The research project is led by Professor Laura Elo.
The study that encompasses three generations will examine the impact of parental smoking, exposure to environmental toxins and psychosocial stress on the health of the children and grandchildren. The project examines the so-called epigenetics, i.e. heritable traits that are not caused by DNA. Epigenetic, heritable changes have been discovered in animal tests, but their significance to human health has not yet been discovered. The funding period of the project is 1 Nov 2017–31 Oct 2022.
The research project is led by Professor Olli Raitakari.

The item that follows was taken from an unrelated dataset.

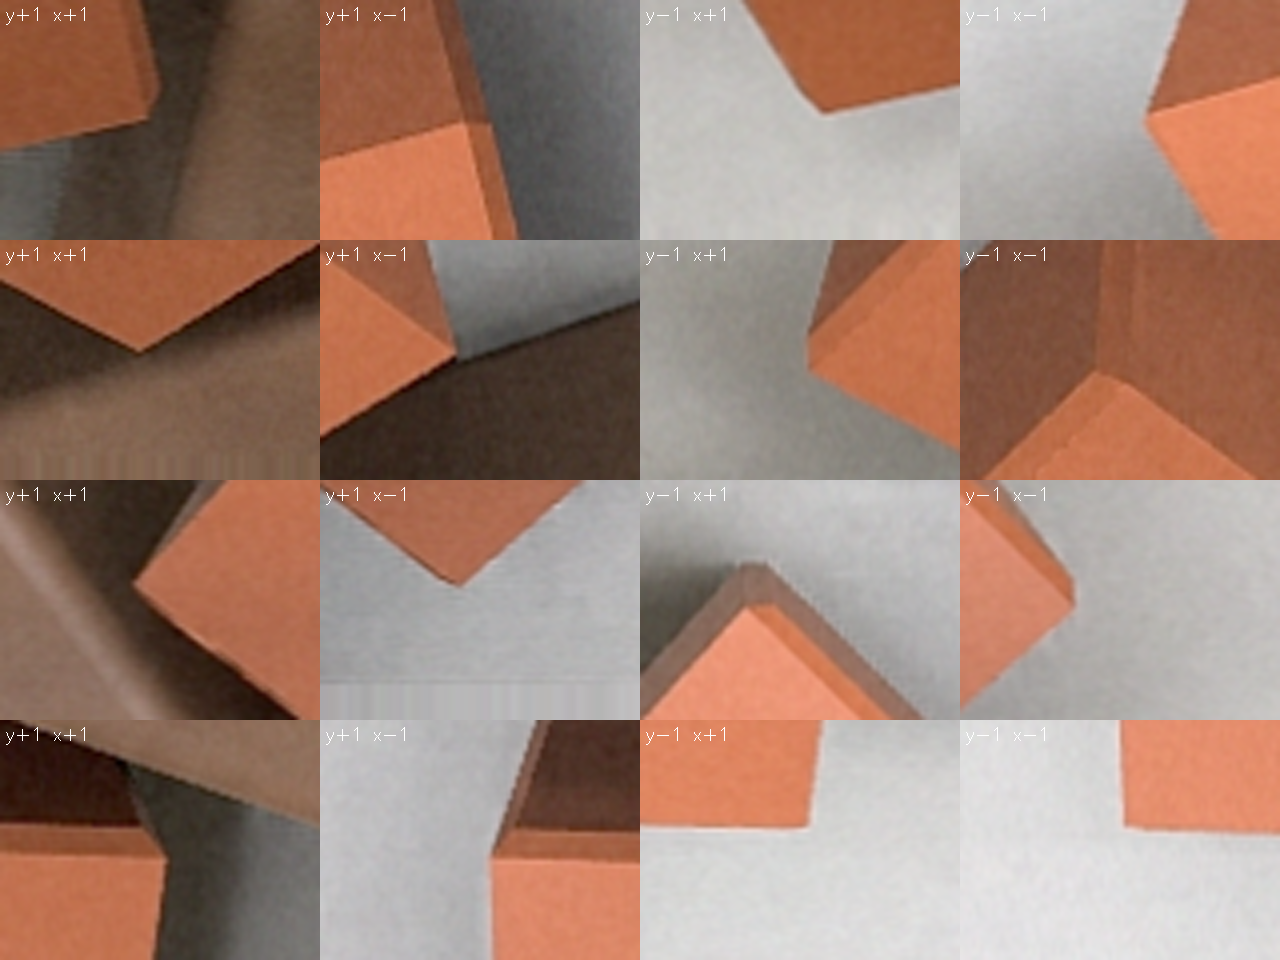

Research on bullying prevention has so far focused on average effects of anti-bullying programs and mainly concerned universal, preventive measures. While important, this has overshadowed attempts to uncover how exactly school personnel intervene in particular bullying cases and when and why that fails. CHALLENGE will open up new research horizons by shifting the focus from average program effects to the characteristics and conditions of youth who remain victimized or continue bullying despite targeted interventions. The project is part of The KiVa Antibullying Program developed at the University of Turku. The funding period of the research project is 1 Oct 2020–30 Sept 2025.
CHALLENGE is led by Professor Christina Salmivalli
The aim of the research project is to find new materials that are suitable for storing energy. A suitable material needs to have multiple, partly contradictory, qualities. Some materials are not suitable due to, for example, inadequate solubility or since the cell voltage of the battery is too low. The project develops means to avoid these restrictions and the aim is to develop batteries suitable for storing renewable energy. The funding period of the project is 1 Jan 2021–31 Dec 2025.
The research project is led by Associate Professor Pekka Peljo.
In the PLAS-OLED project, we utilize polaritonics for developing novel organic light-emitting diodes (OLEDs) for lighting applications namely white OLEDs. Polariton modes are exciton-dressed degenerate states that can be utilized to convert a single-colour emitting exciton (e.g., green colour) to multi-colour emission (e.g., blue and red). Moreover, polaritons states have been reported to accelerate emission rates in organic semiconductors and to induce reverse intersystem crossing (RISC) thus increasing the luminous efficacy and luminance of white OLEDs. By conducting comprehensive photoluminescence and electroluminescence experiments, we aim to demonstrate that polaritonics is a disruptive technology for converting monochromatic OLED into inexpensive, efficient, stable, and bright WOLEDs. The funding period of the project is October 2020–September 2025.
The research project is led by Assistant Professor Konstantinos Daskalakis.